ちなみに精神症状が生じる理由として以下の3つが考えられ、
これらの要因は複数が同時に存在するケースもみられます。
てんかん病態による要因
脳の病気であるてんかんがあるために、
脳の機能異常として精神症状が同時に生じることを意味します。
心理社会的要因
てんかんの有無にかかわらず、一様に存在する生活上のストレスが引き金となり、
精神症状が生じることを意味します。
医原性の要因
てんかん治療で用いられる抗てんかん薬の副作用として精神症状が生じることがあります。
これらの精神症状が深刻な場合、精神医学的な対応が必要となることがあります。
ちなみに精神症状の代表的な種類として、以下があげられます。
- うつ状態
気分が落ち込み悲観的になり、普段普通にできることができなくなる状態を指します。
生活上のストレスの軽減や抗うつ剤を使用することで、治癒するとされています。
抗てんかん薬の副作用でうつ状態が生じることも報告されています。
- 幻覚妄想状態
幻聴、幻視、妄想が生じる状態です。
てんかん治療で用いられる抗てんかん薬の副作用として、精神症状が生じることがあります。
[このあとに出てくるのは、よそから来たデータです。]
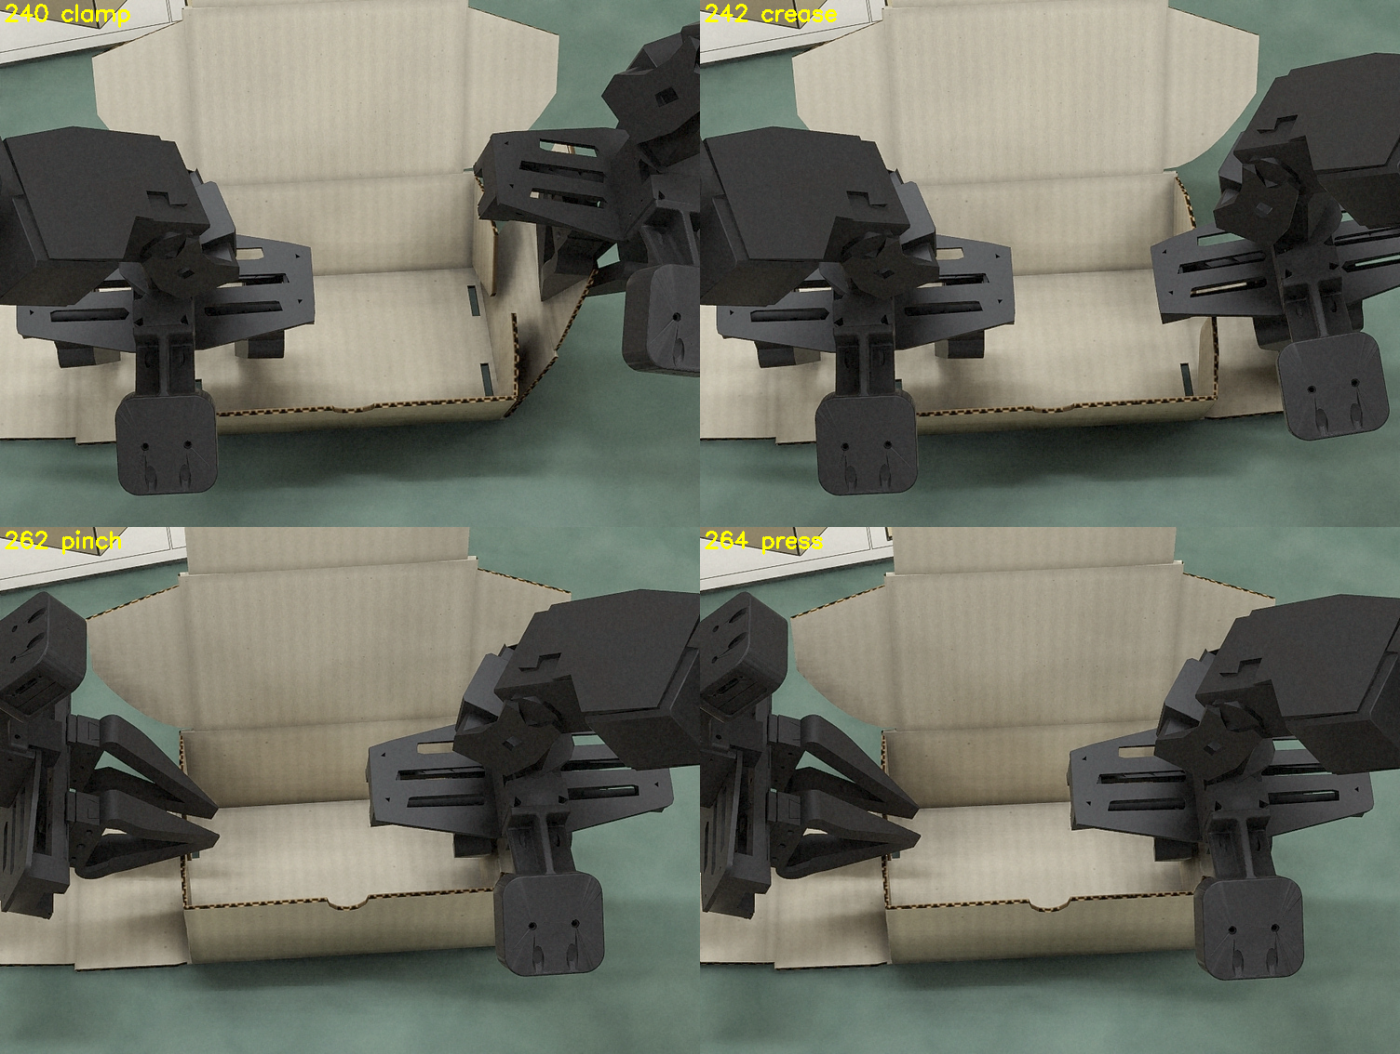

治療は生活上のストレスの軽減、治療には抗精神病薬の服用が主体となります。
抗てんかん薬の副作用で幻覚妄想が生じることも報告されています。
- 心因性発作(解離症状)
外見上はてんかん発作に似ているものの、脳波などの検査ではてんかん発作の特徴がみられない症状を指しています。
てんかん発作と心因性発作は別の病態であり、主にストレスが原因で生じるとされています。
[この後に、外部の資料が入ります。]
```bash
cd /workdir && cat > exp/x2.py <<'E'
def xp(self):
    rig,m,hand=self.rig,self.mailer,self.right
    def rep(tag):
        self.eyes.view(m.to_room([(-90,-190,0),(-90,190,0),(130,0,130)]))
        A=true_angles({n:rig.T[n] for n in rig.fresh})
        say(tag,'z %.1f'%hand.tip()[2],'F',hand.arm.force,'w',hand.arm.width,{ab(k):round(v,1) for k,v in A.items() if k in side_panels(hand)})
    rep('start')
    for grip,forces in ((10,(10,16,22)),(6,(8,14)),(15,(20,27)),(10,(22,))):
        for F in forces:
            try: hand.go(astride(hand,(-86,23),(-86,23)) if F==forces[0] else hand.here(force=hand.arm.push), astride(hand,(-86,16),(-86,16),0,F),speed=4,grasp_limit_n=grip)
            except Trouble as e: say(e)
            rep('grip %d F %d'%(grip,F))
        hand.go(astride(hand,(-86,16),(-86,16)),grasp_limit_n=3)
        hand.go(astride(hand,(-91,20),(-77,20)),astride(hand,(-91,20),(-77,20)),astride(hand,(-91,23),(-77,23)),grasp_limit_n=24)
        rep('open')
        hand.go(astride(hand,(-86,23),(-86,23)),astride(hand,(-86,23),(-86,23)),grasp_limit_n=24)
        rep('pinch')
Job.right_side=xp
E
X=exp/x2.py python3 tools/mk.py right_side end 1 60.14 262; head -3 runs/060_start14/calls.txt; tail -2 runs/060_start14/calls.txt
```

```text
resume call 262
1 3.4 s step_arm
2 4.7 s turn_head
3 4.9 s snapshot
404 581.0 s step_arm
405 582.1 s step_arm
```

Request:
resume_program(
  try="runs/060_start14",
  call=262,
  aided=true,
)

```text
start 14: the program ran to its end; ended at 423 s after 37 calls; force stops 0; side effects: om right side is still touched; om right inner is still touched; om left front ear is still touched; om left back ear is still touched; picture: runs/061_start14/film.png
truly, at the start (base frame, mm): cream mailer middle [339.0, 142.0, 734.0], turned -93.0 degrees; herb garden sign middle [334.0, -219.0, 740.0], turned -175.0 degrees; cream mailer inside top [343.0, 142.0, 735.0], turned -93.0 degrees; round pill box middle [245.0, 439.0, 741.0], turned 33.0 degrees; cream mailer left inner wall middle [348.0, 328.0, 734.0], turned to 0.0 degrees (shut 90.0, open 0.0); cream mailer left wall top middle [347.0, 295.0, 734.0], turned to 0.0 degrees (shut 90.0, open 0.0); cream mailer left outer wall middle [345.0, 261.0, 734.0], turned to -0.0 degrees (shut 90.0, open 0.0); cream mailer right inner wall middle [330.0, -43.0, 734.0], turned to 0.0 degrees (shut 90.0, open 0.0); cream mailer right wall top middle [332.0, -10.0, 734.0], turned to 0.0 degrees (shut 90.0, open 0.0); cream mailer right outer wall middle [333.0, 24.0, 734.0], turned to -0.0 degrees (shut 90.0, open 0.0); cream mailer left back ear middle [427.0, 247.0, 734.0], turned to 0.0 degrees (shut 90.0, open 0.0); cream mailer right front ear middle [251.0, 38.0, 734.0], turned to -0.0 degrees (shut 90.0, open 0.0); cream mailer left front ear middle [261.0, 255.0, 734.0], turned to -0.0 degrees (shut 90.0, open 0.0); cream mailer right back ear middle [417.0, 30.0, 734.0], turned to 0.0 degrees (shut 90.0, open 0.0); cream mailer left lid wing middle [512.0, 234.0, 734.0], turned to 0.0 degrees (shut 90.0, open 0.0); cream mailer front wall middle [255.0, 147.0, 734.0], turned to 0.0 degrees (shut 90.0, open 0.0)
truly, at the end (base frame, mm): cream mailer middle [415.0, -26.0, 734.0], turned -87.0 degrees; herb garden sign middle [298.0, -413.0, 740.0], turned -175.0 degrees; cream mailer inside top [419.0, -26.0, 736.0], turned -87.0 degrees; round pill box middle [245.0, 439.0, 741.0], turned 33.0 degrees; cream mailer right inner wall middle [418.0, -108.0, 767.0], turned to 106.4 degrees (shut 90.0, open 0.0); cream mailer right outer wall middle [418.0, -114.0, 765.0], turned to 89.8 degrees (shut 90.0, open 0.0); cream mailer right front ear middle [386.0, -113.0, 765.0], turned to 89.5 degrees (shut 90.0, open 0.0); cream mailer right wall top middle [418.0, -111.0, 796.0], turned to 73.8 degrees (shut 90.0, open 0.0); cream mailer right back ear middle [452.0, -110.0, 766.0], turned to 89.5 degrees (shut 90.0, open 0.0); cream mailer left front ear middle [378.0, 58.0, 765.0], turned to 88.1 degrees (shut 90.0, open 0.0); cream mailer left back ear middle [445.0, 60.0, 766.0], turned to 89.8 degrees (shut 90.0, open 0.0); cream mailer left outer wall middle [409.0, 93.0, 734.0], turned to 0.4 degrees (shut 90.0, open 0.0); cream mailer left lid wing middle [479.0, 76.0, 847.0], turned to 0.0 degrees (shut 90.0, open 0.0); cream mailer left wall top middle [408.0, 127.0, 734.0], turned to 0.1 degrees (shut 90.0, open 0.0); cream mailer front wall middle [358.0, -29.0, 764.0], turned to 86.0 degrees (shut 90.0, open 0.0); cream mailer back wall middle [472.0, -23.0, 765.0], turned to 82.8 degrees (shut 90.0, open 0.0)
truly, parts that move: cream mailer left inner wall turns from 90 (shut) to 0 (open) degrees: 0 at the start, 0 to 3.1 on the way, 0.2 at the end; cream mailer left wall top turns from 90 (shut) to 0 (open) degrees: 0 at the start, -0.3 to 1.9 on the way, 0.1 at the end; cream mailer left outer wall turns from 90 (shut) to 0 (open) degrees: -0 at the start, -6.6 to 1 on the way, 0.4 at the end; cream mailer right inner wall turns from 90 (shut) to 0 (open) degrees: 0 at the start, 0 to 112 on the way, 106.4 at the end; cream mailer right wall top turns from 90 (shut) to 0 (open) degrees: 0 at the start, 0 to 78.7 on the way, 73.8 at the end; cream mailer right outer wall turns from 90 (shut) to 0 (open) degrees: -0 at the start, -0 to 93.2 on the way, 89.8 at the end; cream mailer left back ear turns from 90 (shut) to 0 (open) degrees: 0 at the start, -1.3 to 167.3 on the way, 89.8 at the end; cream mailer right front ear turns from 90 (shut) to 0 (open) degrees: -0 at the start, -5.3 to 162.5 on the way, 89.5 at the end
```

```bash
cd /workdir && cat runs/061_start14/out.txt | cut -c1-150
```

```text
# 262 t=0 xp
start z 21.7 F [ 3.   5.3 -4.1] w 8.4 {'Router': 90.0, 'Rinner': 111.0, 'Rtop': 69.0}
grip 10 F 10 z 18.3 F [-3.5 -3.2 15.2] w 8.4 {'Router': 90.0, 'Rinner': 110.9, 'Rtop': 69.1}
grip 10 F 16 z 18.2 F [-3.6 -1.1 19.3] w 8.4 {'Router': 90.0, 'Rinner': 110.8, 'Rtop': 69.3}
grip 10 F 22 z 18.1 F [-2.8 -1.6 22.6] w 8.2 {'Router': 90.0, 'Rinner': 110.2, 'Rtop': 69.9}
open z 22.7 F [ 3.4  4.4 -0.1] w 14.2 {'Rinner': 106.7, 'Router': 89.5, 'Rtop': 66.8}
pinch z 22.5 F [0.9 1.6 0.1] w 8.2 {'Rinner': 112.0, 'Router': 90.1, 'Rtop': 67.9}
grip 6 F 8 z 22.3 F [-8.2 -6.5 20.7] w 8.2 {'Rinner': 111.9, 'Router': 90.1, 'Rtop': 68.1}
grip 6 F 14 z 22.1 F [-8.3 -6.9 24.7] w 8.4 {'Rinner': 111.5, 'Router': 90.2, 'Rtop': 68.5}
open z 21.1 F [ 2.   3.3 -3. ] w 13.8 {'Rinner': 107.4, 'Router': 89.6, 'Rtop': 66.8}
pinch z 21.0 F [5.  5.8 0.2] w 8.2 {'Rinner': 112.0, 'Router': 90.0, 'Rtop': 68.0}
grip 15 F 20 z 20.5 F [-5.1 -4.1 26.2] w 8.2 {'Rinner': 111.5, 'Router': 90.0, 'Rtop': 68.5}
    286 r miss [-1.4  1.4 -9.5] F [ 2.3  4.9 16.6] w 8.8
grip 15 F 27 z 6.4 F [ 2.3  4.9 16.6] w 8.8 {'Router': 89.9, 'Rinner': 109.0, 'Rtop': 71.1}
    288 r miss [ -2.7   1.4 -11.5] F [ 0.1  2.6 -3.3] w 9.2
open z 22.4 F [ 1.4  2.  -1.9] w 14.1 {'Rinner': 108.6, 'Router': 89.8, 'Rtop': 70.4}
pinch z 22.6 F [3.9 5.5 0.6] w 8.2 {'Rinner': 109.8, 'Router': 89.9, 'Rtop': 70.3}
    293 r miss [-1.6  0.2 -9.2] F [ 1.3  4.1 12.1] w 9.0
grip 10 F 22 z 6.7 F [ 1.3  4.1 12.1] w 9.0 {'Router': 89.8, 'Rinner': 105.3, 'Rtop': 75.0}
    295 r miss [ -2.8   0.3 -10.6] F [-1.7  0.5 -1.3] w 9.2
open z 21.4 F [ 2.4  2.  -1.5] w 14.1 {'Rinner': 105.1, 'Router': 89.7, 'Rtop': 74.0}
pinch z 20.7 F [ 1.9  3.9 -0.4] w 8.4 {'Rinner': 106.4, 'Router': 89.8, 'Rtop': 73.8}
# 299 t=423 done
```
不眠やうつ状態が併存する場合には薬剤を使用した治療が行われることもありますが、
心因性発作自体への薬剤の効果は限定的です。
このようにてんかんと精神症状には密接な関係性が見られるため、精神障害のひとつであると認定されています。
精神障害者保険福祉手帳について
障害者手帳とは障害のある人がさまざまなサービスを受けられる手帳で、現在以下の3種類が発行されています。
それぞれが障害者の自立と社会参加の促進を図る目的で設けられ、
交付された人に対し、さまざまな公的支援策が講じられています。
・身体障害者手帳
身体に障害のある人を対象とした手帳です。
・療育手帳
知的障害のある人を対象とした手帳です。
・精神障害者保険福祉手帳
精神障害のために日常生活または社会生活への制約がある人が対象で、てんかんも含まれています。
まとめ
脳内の神経に流れる電気信号のトラブルが原因とされるてんかんは、
時と場所を選ばずに生じ、同じ症状が繰り返されます。
生活上の困りごとが避けられない精神症状とも密接な関係性が確認されており、精神障害として認定されています。
てんかんのある多くの人が、精神障害者保険福祉手帳を交付されることで、さまざまな公的支援を受けています。
今回はスペースの都合上、基礎的な内容に終始しましたが、
てんかんの症状を少しでも多くの人に知っていただければと思います。
なお、筆者は医学的専門知識を持つ者ではありません。
そのため、間違った内容を記載している場合もあります。
ご参考程度に留めていただければ幸いです。